No treatment-related effects on organ weights and no particular macroscopic findings were observed.

At microscopic examination, histiocytic infiltration was observed with a dose-related trend at all dose-levels in the ileum of males and females and from the mid-dose level in the jejunum of males. In the absence of any degenerative changes, this observation was considered to be non adverse.In the mesenteric lymph nodes, infiltration with histiocytes were observed in all males whatever the dose and in all females of the mid and high-dose groups and in 2 out 5 females treated at low dose. The grade of the histiocytic infiltration increased in a dose-dependent manner in both sexes being minimal in 5 animals and mild in 2 animals of the low-dose level and mild in 2 animals and moderate in 8 animals of the high-dose level. In the absence of degenerative changes, this observation was considered to be non adverse.

In conclusion, parameters like body weight, neurology, clinical biochemistry, gross necropsy, organ weight remained unaffected up to 48 mg/kg bw/day. At the highest dose-level, most of the animals had piloerection. Salivation and respiratory sounds were also observed but these clinical signs are frequently observed with strong irritant / corrosive substances administered by gavage and were therefore not considered as toxicologically relevant. At the highest dose-level, changes in haematological parameters and decrease in food consumption during the post –natal period were also seen in females. No such findings were noted at the lower dose-levels. Test item-related histopathological changes were observed in small intestine and the mesenteric lymph node in all treated groups. Both males and females had infiltration with histiocytes that probably contained test-item lipid complexes which are poorly degraded by lysosomal enzymes. As no degenerative changes were associated, this effect was therefore considered to be non‑adverse.

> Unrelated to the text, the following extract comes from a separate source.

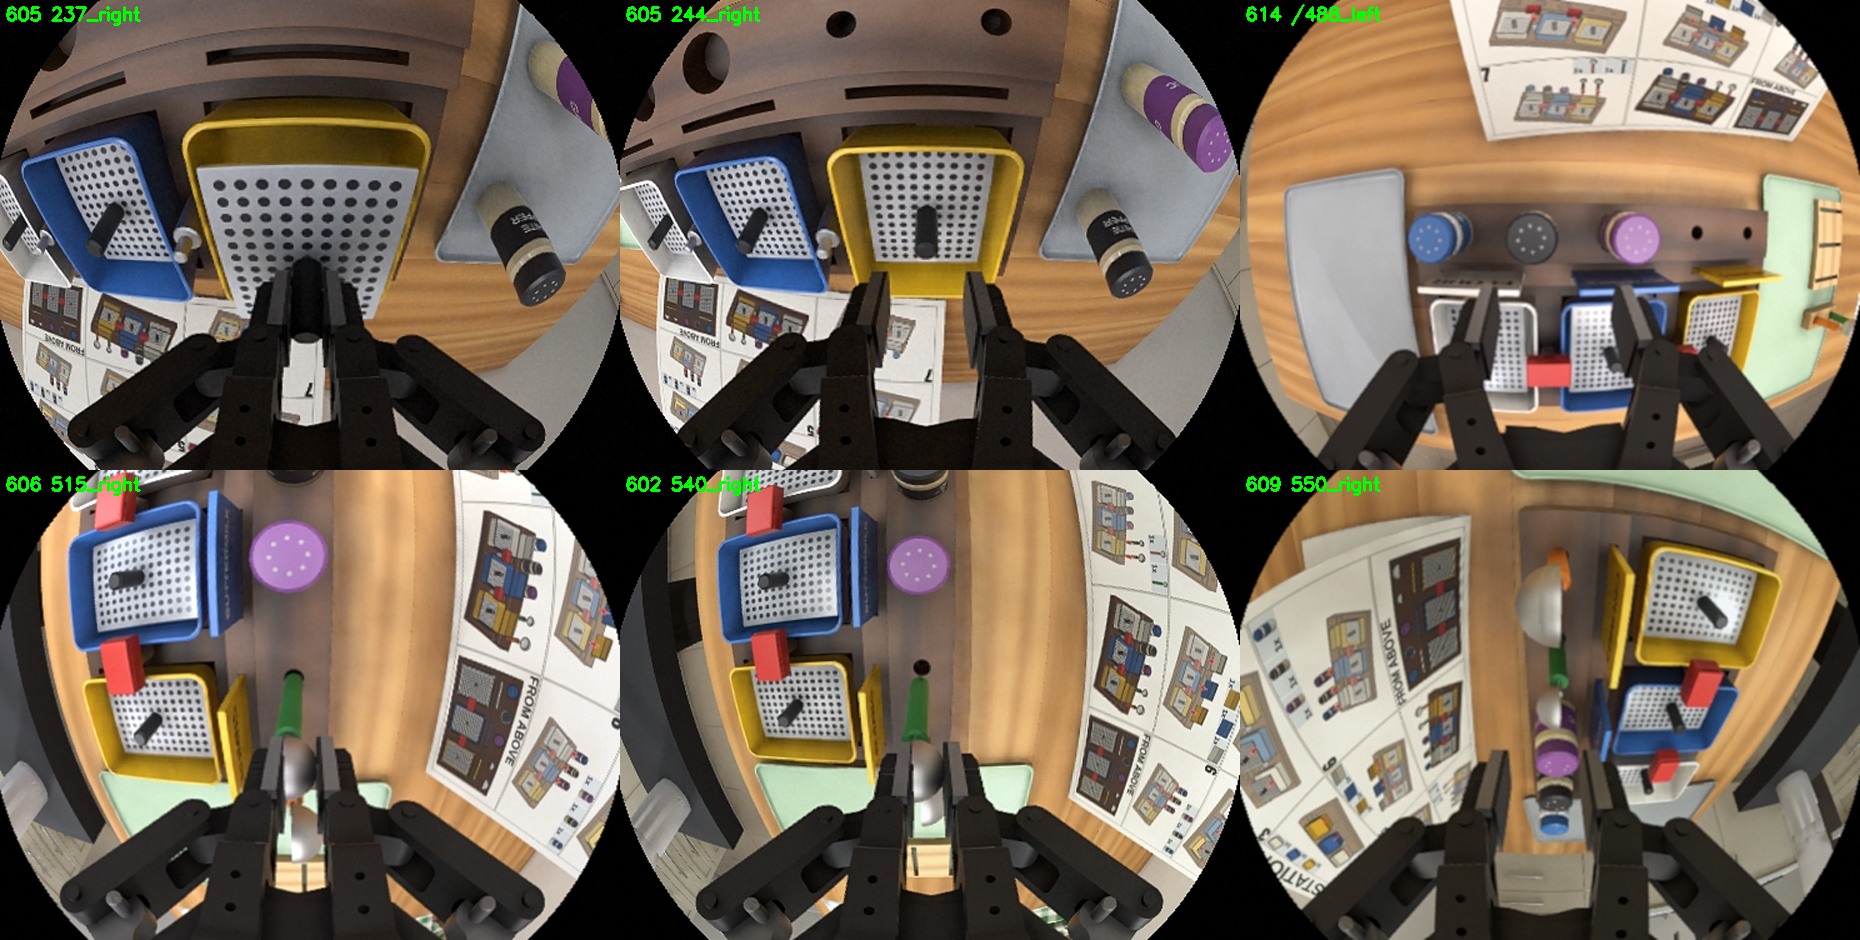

Based on the data generated from this study, A No Observed Effect Level (NOEL) could not be established for the parental toxicity due to histopathological findings in small intestine and mesenteric lymph nodes in all treated groups. As no degenerative changes were associated, these findings were therefore considered to be non‑adverse and the No Observed Adverse Effect Level (NOAEL) was considered to be 24 mg/kg/day.

 

Results on the reproductive toxicity potential of the test item are presented in section 7.8.1 "Toxicity to reproduction" of this dossier.